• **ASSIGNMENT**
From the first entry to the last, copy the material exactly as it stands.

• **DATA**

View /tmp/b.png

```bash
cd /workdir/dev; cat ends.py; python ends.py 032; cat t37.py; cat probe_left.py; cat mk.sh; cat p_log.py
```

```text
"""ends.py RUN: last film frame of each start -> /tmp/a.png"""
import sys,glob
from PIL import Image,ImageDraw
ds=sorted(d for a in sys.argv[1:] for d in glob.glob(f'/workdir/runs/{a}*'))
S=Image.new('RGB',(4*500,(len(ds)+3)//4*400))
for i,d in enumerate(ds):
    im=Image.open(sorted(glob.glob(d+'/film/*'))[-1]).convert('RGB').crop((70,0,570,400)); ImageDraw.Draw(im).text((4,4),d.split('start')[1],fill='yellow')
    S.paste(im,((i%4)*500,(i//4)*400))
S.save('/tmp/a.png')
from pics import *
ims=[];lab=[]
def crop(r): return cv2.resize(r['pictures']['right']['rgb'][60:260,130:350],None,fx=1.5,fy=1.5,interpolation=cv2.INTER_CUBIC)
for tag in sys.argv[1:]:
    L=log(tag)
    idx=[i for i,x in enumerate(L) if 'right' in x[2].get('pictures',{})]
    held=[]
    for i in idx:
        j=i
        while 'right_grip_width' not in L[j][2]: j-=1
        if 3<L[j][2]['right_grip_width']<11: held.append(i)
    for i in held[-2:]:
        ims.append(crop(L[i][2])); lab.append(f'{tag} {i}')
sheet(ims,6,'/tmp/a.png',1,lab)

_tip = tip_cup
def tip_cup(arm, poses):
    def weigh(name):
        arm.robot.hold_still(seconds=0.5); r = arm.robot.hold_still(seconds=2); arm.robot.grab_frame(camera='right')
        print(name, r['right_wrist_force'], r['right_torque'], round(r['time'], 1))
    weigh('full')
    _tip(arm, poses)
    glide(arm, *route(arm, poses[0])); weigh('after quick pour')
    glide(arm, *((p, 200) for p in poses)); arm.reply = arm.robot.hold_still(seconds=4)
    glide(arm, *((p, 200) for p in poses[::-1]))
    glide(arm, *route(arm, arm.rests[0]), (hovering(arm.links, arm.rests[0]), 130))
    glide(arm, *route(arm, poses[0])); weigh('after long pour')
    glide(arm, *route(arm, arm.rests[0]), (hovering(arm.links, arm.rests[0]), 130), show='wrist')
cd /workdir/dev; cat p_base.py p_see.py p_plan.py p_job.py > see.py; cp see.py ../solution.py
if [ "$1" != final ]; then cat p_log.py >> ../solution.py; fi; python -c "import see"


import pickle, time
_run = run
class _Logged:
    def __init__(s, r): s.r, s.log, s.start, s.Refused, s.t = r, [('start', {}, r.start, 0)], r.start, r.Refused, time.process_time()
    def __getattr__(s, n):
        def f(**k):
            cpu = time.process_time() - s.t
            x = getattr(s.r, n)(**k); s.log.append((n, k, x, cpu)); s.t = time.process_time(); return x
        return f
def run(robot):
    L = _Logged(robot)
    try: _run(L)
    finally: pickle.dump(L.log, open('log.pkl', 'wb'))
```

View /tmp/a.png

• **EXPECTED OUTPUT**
View /tmp/b.png

```bash
cd /workdir/dev; cat ends.py; python ends.py 032; cat t37.py; cat probe_left.py; cat mk.sh; cat p_log.py
```

```text
"""ends.py RUN: last film frame of each start -> /tmp/a.png"""
import sys,glob
from PIL import Image,ImageDraw
ds=sorted(d for a in sys.argv[1:] for d in glob.glob(f'/workdir/runs/{a}*'))
S=Image.new('RGB',(4*500,(len(ds)+3)//4*400))
for i,d in enumerate(ds):
    im=Image.open(sorted(glob.glob(d+'/film/*'))[-1]).convert('RGB').crop((70,0,570,400)); ImageDraw.Draw(im).text((4,4),d.split('start')[1],fill='yellow')
    S.paste(im,((i%4)*500,(i//4)*400))
S.save('/tmp/a.png')
from pics import *
ims=[];lab=[]
def crop(r): return cv2.resize(r['pictures']['right']['rgb'][60:260,130:350],None,fx=1.5,fy=1.5,interpolation=cv2.INTER_CUBIC)
for tag in sys.argv[1:]:
    L=log(tag)
    idx=[i for i,x in enumerate(L) if 'right' in x[2].get('pictures',{})]
    held=[]
    for i in idx:
        j=i
        while 'right_grip_width' not in L[j][2]: j-=1
        if 3<L[j][2]['right_grip_width']<11: held.append(i)
    for i in held[-2:]:
        ims.append(crop(L[i][2])); lab.append(f'{tag} {i}')
sheet(ims,6,'/tmp/a.png',1,lab)

_tip = tip_cup
def tip_cup(arm, poses):
    def weigh(name):
        arm.robot.hold_still(seconds=0.5); r = arm.robot.hold_still(seconds=2); arm.robot.grab_frame(camera='right')
        print(name, r['right_wrist_force'], r['right_torque'], round(r['time'], 1))
    weigh('full')
    _tip(arm, poses)
    glide(arm, *route(arm, poses[0])); weigh('after quick pour')
    glide(arm, *((p, 200) for p in poses)); arm.reply = arm.robot.hold_still(seconds=4)
    glide(arm, *((p, 200) for p in poses[::-1]))
    glide(arm, *route(arm, arm.rests[0]), (hovering(arm.links, arm.rests[0]), 130))
    glide(arm, *route(arm, poses[0])); weigh('after long pour')
    glide(arm, *route(arm, arm.rests[0]), (hovering(arm.links, arm.rests[0]), 130), show='wrist')
cd /workdir/dev; cat p_base.py p_see.py p_plan.py p_job.py > see.py; cp see.py ../solution.py
if [ "$1" != final ]; then cat p_log.py >> ../solution.py; fi; python -c "import see"


import pickle, time
_run = run
class _Logged:
    def __init__(s, r): s.r, s.log, s.start, s.Refused, s.t = r, [('start', {}, r.start, 0)], r.start, r.Refused, time.process_time()
    def __getattr__(s, n):
        def f(**k):
            cpu = time.process_time() - s.t
            x = getattr(s.r, n)(**k); s.log.append((n, k, x, cpu)); s.t = time.process_time(); return x
        return f
def run(robot):
    L = _Logged(robot)
    try: _run(L)
    finally: pickle.dump(L.log, open('log.pkl', 'wb'))
```

View /tmp/a.png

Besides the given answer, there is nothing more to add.